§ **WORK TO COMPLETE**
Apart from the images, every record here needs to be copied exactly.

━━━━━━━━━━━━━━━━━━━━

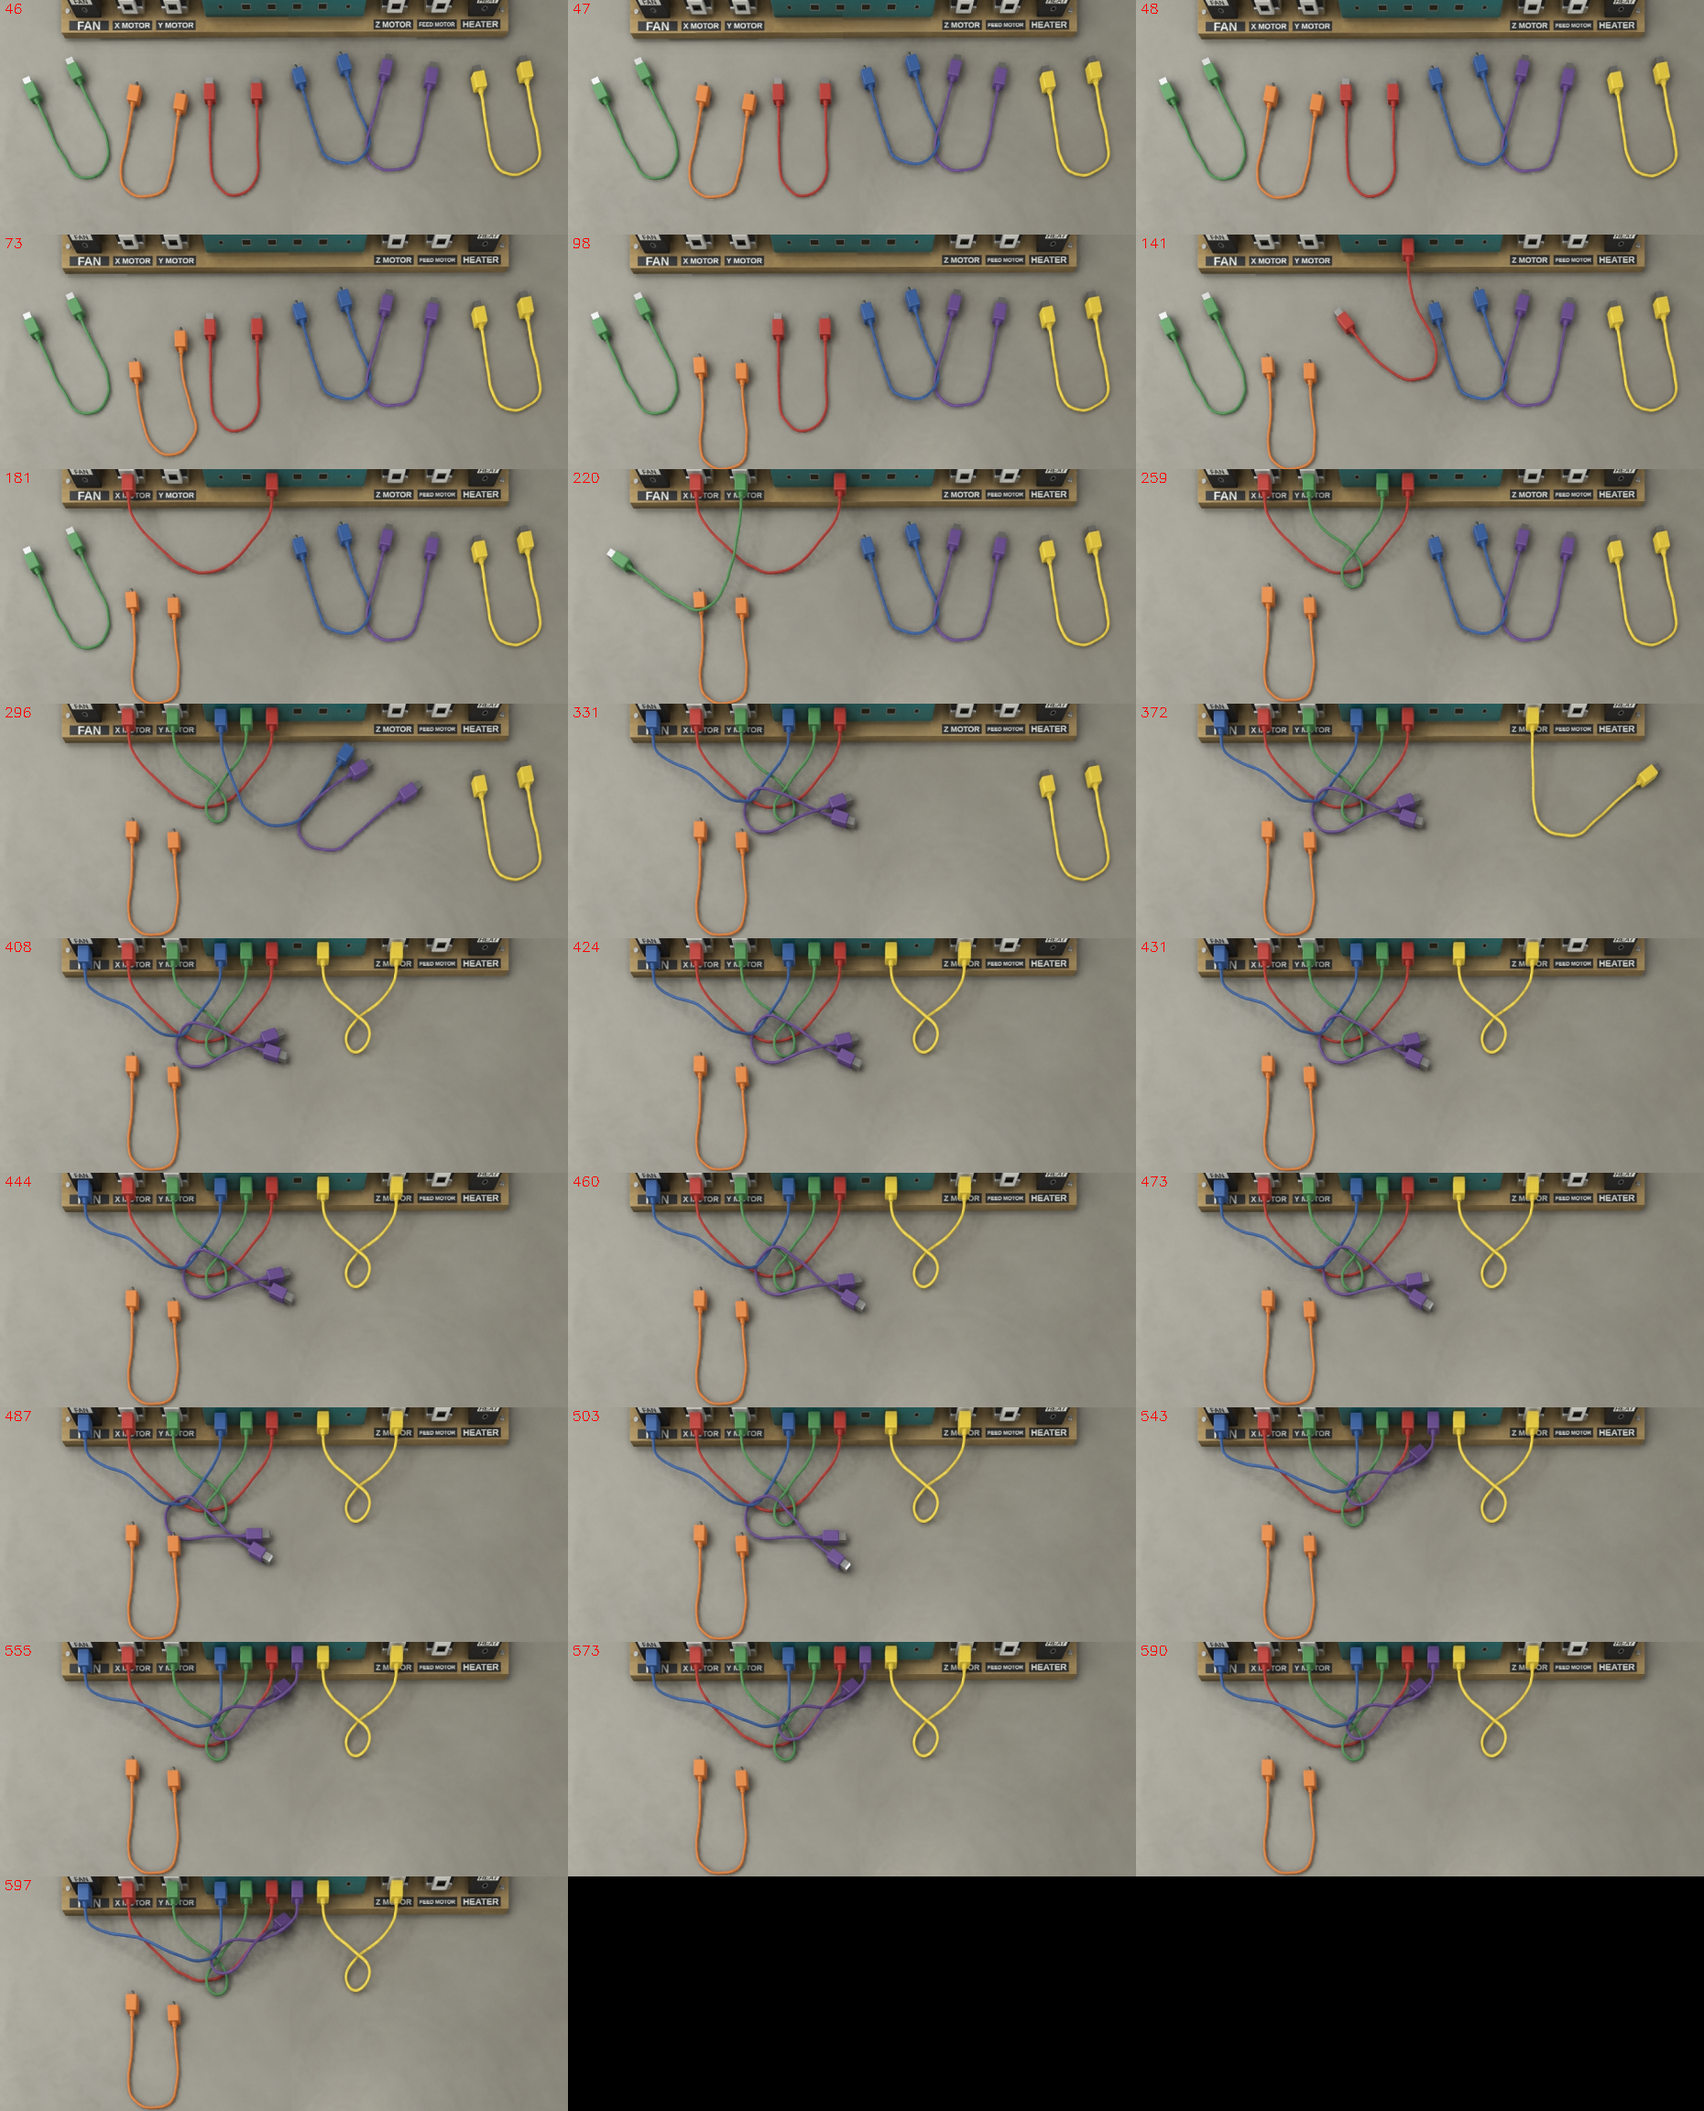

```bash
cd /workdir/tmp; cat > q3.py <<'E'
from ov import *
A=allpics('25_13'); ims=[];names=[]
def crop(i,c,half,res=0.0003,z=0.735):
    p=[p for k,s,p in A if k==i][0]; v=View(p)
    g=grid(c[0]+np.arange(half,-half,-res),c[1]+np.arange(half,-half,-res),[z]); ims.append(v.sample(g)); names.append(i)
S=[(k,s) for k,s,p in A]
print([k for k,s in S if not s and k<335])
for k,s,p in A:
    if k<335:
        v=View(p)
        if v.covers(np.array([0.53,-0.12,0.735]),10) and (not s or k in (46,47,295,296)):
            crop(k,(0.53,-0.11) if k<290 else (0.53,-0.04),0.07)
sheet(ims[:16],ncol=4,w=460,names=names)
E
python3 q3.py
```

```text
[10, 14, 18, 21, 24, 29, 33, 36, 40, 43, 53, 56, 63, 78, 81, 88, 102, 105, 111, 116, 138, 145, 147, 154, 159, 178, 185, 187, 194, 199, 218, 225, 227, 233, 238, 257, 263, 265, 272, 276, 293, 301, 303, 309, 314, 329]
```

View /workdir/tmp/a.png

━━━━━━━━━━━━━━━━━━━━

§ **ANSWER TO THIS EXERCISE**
```bash
cd /workdir/tmp; cat > q3.py <<'E'
from ov import *
A=allpics('25_13'); ims=[];names=[]
def crop(i,c,half,res=0.0003,z=0.735):
    p=[p for k,s,p in A if k==i][0]; v=View(p)
    g=grid(c[0]+np.arange(half,-half,-res),c[1]+np.arange(half,-half,-res),[z]); ims.append(v.sample(g)); names.append(i)
S=[(k,s) for k,s,p in A]
print([k for k,s in S if not s and k<335])
for k,s,p in A:
    if k<335:
        v=View(p)
        if v.covers(np.array([0.53,-0.12,0.735]),10) and (not s or k in (46,47,295,296)):
            crop(k,(0.53,-0.11) if k<290 else (0.53,-0.04),0.07)
sheet(ims[:16],ncol=4,w=460,names=names)
E
python3 q3.py
```

```text
[10, 14, 18, 21, 24, 29, 33, 36, 40, 43, 53, 56, 63, 78, 81, 88, 102, 105, 111, 116, 138, 145, 147, 154, 159, 178, 185, 187, 194, 199, 218, 225, 227, 233, 238, 257, 263, 265, 272, 276, 293, 301, 303, 309, 314, 329]
```

View /workdir/tmp/a.png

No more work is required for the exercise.